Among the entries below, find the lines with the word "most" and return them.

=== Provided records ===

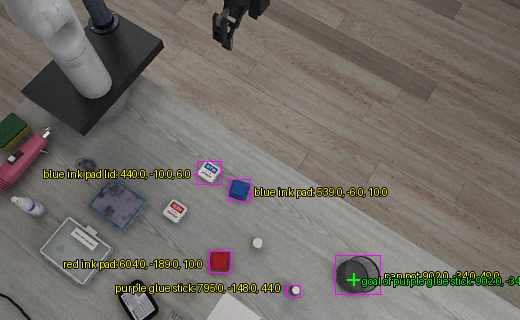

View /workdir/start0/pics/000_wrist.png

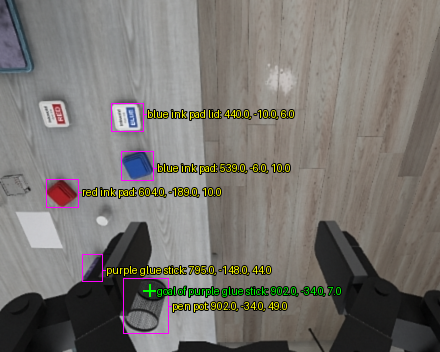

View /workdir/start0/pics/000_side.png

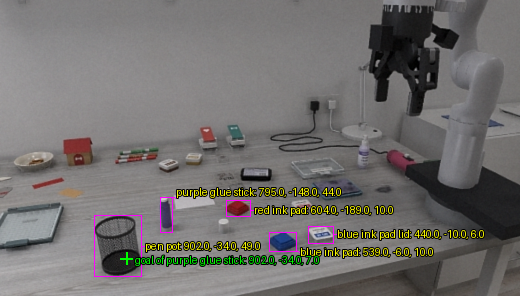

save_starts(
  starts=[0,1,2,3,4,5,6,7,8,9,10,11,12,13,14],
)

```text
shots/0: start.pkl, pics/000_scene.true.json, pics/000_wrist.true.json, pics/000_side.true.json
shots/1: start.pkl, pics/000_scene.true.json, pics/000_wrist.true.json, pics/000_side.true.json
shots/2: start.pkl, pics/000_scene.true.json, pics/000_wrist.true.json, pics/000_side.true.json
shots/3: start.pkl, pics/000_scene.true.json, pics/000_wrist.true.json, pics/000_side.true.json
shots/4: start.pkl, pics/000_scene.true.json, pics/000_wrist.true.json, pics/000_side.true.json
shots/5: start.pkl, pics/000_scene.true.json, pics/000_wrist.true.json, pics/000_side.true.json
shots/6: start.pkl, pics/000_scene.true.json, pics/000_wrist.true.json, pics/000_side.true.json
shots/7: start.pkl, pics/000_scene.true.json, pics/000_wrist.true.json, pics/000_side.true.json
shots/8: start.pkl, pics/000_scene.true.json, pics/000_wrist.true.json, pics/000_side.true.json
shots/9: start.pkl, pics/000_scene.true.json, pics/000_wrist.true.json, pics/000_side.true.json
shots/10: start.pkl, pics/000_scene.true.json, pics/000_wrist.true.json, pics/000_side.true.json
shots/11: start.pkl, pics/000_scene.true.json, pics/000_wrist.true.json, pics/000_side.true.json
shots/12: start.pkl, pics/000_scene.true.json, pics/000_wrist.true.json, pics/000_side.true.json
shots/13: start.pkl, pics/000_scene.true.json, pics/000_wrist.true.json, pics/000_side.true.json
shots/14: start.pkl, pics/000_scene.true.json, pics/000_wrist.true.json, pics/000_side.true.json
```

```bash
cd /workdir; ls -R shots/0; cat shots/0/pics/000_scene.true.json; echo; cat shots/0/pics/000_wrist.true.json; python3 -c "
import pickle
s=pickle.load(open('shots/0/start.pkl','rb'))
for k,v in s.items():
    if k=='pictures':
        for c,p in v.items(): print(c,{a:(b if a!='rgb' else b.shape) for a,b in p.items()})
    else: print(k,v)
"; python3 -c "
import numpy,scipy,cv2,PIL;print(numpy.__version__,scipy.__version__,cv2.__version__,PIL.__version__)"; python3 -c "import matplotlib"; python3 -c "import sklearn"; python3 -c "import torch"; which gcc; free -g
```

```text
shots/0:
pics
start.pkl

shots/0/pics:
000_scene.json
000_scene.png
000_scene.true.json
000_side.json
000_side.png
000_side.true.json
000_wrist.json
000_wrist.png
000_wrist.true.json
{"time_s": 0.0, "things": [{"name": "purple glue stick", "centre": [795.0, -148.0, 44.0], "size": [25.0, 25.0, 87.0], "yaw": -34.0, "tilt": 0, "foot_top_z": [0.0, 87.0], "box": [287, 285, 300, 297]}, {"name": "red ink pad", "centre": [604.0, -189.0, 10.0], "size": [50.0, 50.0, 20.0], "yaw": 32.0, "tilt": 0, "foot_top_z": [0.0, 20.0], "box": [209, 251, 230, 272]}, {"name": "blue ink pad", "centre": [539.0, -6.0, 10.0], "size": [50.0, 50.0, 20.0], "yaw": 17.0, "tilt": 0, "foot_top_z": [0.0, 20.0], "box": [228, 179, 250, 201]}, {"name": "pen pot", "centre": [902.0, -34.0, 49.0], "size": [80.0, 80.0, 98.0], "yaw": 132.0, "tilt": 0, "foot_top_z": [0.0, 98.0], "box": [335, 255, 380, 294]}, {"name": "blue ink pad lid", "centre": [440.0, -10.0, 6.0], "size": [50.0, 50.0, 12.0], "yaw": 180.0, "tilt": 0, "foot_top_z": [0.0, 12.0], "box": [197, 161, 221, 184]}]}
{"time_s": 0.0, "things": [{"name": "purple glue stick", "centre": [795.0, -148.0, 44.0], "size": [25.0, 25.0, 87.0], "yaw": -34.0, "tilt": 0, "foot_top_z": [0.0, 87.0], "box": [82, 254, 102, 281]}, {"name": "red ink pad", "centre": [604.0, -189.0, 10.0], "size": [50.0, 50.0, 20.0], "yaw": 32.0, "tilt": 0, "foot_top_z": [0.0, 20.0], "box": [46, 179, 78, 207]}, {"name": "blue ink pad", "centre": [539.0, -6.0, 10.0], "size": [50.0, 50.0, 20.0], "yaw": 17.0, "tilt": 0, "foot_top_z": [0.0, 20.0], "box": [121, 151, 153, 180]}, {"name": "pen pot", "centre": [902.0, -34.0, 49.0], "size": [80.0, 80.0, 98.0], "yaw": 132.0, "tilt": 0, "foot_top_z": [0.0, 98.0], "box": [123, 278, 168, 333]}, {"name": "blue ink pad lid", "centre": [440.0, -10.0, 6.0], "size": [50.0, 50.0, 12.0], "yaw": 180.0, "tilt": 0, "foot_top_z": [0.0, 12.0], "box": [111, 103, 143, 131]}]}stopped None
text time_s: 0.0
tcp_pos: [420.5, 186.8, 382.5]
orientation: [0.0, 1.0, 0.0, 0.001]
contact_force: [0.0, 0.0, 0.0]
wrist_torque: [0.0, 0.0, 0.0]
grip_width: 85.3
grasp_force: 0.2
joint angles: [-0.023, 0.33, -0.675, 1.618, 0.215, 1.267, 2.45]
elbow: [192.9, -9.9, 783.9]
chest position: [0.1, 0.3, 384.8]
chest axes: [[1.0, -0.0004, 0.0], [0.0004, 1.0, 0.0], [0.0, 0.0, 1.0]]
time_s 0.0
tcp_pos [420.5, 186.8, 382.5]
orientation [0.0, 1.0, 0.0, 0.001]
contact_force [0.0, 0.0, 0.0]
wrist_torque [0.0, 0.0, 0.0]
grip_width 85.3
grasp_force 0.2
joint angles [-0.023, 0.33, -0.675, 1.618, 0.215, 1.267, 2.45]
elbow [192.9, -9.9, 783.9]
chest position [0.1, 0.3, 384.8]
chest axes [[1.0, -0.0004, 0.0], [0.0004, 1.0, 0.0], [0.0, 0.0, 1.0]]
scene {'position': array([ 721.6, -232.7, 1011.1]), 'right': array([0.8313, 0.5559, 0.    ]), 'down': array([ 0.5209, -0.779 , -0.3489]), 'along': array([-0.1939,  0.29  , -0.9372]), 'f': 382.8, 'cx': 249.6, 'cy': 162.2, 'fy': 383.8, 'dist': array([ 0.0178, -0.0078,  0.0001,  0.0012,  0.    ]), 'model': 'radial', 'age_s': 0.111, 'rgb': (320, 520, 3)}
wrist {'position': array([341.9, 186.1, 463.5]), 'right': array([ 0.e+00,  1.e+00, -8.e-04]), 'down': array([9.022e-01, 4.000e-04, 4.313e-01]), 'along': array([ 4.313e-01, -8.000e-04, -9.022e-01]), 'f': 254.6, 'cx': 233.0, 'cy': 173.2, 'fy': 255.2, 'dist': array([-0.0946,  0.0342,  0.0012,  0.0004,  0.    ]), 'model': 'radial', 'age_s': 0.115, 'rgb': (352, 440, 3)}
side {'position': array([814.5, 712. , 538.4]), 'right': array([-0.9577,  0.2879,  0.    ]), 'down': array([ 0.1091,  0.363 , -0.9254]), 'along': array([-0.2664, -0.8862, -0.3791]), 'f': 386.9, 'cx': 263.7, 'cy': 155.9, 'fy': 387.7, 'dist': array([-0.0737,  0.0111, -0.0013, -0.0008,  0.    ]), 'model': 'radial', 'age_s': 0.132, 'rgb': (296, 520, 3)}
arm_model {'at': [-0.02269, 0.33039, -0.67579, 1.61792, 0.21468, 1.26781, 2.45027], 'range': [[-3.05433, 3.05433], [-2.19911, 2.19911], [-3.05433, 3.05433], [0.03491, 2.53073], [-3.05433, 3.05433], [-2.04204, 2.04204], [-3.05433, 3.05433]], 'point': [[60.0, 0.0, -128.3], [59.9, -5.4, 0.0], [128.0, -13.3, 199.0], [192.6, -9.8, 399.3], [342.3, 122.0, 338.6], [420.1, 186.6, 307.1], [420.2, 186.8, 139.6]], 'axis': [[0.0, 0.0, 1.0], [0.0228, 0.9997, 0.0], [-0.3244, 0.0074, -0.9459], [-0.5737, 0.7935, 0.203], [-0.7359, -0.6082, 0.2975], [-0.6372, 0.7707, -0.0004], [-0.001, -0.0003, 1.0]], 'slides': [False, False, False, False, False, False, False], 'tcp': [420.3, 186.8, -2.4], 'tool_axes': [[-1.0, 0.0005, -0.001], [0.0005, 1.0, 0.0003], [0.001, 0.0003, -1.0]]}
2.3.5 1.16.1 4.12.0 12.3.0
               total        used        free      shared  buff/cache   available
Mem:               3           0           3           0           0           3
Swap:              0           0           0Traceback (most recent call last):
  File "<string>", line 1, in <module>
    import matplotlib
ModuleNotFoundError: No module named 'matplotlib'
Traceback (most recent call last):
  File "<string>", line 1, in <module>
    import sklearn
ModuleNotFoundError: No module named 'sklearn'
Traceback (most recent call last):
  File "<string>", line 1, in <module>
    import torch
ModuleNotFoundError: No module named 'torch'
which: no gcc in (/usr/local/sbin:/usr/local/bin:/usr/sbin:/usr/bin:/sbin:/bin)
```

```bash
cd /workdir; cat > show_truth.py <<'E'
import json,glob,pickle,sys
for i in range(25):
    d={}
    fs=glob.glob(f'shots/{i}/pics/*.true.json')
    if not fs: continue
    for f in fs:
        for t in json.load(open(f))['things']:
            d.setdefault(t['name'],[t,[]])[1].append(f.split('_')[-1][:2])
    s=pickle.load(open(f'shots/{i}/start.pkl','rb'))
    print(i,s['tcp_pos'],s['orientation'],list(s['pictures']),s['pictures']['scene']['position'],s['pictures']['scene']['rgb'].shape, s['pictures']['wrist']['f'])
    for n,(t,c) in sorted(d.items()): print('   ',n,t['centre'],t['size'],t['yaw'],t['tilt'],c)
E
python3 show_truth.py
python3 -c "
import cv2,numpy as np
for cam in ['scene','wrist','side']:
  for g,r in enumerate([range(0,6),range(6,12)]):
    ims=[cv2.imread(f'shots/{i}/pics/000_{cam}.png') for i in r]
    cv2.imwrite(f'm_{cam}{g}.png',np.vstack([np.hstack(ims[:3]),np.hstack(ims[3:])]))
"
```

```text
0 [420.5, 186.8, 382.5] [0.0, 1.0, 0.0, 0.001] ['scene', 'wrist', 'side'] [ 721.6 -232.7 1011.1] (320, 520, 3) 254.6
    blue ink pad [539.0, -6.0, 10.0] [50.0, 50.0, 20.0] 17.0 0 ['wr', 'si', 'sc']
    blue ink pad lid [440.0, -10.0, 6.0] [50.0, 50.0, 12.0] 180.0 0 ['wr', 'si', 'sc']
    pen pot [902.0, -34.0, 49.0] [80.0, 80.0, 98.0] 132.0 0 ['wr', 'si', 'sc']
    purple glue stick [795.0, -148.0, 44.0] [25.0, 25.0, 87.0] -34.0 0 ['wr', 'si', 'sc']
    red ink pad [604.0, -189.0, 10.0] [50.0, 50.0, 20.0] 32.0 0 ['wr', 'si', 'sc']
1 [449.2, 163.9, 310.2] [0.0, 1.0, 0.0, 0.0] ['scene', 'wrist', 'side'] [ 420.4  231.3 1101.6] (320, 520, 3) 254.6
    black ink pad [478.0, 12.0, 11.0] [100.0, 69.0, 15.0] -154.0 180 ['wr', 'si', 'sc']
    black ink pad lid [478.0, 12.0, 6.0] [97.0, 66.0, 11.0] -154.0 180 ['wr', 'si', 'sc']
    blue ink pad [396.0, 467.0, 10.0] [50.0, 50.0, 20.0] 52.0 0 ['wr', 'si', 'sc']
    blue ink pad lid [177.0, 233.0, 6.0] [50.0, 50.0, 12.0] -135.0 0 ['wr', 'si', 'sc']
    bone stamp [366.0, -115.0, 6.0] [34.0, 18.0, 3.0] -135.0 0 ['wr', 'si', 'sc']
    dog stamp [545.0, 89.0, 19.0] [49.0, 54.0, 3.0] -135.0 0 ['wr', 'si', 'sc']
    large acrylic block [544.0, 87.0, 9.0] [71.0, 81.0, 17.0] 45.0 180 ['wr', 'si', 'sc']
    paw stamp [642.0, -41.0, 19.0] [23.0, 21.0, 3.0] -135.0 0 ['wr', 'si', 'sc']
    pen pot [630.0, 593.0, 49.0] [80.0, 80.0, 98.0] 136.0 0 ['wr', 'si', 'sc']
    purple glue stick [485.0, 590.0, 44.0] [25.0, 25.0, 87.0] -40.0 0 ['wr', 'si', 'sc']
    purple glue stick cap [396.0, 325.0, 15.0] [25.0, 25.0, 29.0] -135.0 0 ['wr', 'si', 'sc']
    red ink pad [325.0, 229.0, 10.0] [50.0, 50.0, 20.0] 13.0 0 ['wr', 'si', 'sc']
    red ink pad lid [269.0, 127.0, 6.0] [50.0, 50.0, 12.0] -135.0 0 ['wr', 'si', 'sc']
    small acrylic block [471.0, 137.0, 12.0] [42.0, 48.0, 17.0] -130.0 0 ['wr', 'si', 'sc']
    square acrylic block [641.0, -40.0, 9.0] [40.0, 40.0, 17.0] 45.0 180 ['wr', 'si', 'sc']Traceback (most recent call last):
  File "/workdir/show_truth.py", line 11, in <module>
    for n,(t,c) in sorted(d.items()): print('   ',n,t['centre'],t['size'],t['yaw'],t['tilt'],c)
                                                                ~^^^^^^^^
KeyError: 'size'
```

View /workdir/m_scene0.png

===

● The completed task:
Swap:              0           0           0Traceback (most recent call last):
Traceback (most recent call last):
Traceback (most recent call last):
    square acrylic block [641.0, -40.0, 9.0] [40.0, 40.0, 17.0] 45.0 180 ['wr', 'si', 'sc']Traceback (most recent call last):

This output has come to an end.